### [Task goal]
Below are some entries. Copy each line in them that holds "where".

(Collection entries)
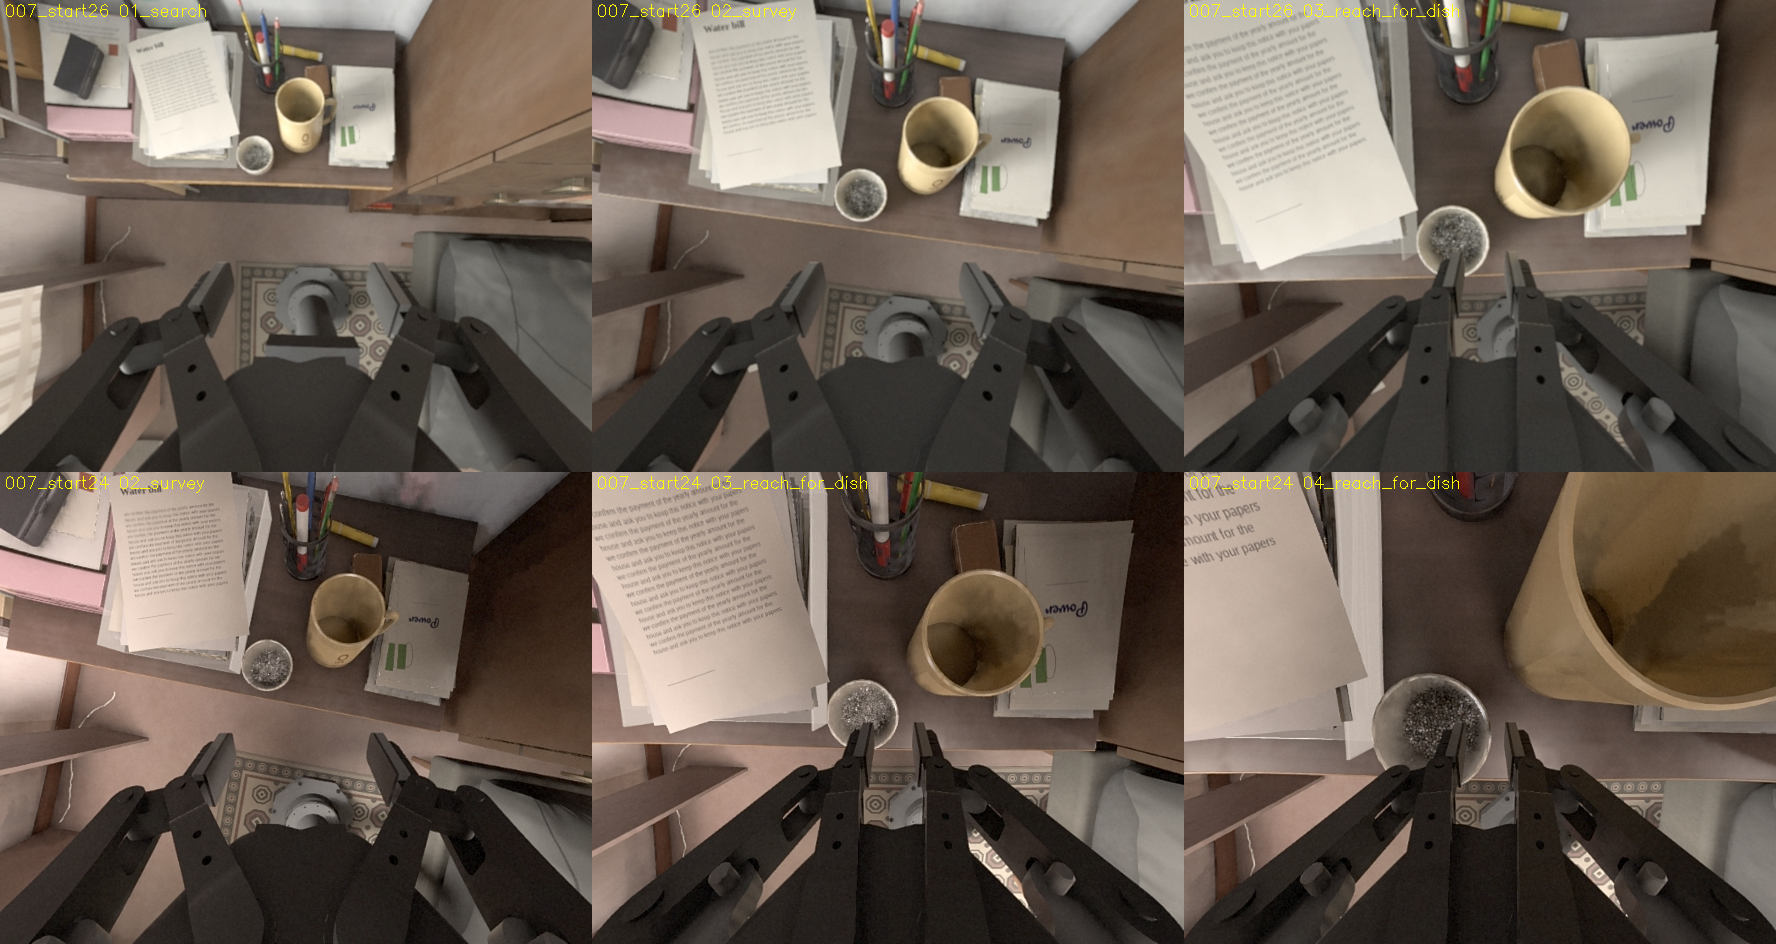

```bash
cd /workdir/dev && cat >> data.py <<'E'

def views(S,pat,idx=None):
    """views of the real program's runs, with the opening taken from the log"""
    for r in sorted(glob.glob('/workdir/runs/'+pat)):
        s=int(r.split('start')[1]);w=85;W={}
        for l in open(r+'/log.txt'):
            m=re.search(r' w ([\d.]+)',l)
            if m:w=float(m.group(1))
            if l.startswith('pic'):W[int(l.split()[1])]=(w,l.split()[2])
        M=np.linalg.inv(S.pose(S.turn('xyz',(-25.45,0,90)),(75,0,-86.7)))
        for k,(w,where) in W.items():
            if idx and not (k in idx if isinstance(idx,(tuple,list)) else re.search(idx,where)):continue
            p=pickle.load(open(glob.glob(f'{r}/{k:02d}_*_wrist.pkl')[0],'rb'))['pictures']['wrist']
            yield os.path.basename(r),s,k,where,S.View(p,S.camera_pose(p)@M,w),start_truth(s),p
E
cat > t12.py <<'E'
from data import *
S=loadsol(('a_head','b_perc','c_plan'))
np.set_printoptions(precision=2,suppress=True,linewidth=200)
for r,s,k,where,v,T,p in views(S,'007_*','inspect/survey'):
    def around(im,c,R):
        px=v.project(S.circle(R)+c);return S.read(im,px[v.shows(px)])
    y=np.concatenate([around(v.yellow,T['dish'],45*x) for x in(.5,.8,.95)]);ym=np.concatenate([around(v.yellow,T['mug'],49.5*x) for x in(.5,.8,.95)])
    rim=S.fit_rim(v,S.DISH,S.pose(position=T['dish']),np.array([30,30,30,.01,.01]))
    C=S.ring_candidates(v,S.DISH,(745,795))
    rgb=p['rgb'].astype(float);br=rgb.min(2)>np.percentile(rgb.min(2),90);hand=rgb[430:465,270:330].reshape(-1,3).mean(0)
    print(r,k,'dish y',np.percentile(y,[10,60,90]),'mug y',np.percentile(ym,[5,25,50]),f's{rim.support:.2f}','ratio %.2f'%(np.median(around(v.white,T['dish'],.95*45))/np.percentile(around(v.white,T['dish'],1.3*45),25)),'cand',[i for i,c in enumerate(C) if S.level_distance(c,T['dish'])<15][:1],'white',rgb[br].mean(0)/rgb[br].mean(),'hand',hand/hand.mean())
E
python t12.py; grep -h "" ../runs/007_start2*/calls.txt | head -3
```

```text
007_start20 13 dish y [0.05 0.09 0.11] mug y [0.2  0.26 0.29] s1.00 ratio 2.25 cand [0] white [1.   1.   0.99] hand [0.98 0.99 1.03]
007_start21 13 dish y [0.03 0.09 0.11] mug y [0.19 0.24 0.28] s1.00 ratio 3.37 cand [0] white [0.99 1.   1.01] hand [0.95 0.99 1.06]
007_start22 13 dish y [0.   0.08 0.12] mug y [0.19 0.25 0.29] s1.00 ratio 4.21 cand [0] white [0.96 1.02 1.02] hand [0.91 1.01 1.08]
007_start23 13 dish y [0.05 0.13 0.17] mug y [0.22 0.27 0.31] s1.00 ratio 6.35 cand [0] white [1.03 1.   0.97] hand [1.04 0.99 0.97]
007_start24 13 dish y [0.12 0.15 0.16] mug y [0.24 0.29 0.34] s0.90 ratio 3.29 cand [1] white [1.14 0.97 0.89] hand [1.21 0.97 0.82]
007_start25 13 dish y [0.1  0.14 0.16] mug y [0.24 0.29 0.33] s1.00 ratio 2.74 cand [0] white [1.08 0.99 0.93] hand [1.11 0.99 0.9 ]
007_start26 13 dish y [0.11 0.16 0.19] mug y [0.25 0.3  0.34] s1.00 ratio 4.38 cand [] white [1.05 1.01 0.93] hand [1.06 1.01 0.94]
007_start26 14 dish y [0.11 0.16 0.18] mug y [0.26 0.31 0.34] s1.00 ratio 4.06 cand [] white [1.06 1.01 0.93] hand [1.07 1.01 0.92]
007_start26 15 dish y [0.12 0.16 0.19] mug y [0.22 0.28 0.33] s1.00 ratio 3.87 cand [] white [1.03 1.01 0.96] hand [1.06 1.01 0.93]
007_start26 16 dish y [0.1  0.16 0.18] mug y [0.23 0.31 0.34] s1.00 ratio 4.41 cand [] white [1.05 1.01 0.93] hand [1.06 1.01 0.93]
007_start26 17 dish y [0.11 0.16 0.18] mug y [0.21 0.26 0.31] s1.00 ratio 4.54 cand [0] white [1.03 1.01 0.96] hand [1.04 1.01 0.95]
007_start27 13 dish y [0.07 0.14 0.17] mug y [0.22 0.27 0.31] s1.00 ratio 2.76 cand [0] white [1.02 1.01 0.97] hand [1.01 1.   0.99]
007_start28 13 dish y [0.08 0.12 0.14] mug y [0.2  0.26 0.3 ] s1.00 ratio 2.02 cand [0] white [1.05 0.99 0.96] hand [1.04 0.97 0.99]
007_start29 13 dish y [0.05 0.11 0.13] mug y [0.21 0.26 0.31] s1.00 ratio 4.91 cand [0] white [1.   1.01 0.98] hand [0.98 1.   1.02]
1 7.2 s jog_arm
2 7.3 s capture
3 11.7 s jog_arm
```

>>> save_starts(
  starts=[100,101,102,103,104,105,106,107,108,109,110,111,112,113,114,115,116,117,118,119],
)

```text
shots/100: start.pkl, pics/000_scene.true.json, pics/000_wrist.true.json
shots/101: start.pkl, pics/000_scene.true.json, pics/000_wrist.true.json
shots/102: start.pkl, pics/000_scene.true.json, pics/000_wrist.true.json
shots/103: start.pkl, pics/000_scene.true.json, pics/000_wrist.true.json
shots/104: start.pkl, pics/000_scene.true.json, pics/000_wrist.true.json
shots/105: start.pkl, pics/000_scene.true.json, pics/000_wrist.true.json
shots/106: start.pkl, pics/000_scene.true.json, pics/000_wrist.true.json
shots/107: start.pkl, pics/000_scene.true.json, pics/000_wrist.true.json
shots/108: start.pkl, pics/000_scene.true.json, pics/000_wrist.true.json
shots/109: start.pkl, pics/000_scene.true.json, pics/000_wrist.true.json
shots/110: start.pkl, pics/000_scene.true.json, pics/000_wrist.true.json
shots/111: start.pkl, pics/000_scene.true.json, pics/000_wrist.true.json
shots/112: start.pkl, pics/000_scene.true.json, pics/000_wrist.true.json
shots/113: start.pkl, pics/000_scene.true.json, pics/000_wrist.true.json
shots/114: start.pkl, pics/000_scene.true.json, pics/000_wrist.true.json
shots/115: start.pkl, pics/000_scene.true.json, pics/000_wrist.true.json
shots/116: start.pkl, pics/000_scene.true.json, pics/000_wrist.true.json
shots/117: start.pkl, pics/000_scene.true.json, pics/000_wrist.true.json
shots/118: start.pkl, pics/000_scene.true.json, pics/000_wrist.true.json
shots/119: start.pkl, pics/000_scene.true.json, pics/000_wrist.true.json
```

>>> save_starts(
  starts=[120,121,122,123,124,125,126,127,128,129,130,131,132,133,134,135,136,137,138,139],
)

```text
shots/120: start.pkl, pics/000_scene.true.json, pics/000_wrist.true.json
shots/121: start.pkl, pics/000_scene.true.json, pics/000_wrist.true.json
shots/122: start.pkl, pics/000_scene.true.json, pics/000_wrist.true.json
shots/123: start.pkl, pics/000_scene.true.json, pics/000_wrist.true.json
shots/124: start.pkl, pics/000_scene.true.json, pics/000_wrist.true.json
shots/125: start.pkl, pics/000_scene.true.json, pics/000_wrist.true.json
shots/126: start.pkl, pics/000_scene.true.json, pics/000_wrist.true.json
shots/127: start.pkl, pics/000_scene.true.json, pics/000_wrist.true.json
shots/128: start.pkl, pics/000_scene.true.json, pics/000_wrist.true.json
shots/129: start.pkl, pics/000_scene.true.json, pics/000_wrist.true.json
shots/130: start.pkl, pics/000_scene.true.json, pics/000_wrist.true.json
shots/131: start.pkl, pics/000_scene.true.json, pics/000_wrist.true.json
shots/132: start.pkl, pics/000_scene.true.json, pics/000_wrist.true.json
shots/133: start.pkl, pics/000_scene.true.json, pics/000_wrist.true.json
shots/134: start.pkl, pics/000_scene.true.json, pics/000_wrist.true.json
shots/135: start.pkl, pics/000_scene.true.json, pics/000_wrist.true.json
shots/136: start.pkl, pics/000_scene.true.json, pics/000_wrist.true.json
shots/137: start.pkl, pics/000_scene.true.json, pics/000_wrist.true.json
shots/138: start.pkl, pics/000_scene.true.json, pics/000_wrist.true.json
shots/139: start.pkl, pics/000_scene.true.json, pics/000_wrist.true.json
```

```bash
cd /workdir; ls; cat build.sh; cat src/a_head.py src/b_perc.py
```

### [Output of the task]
        for k,(w,where) in W.items():
            if idx and not (k in idx if isinstance(idx,(tuple,list)) else re.search(idx,where)):continue
            yield os.path.basename(r),s,k,where,S.View(p,S.camera_pose(p)@M,w),start_truth(s),p
for r,s,k,where,v,T,p in views(S,'007_*','inspect/survey'):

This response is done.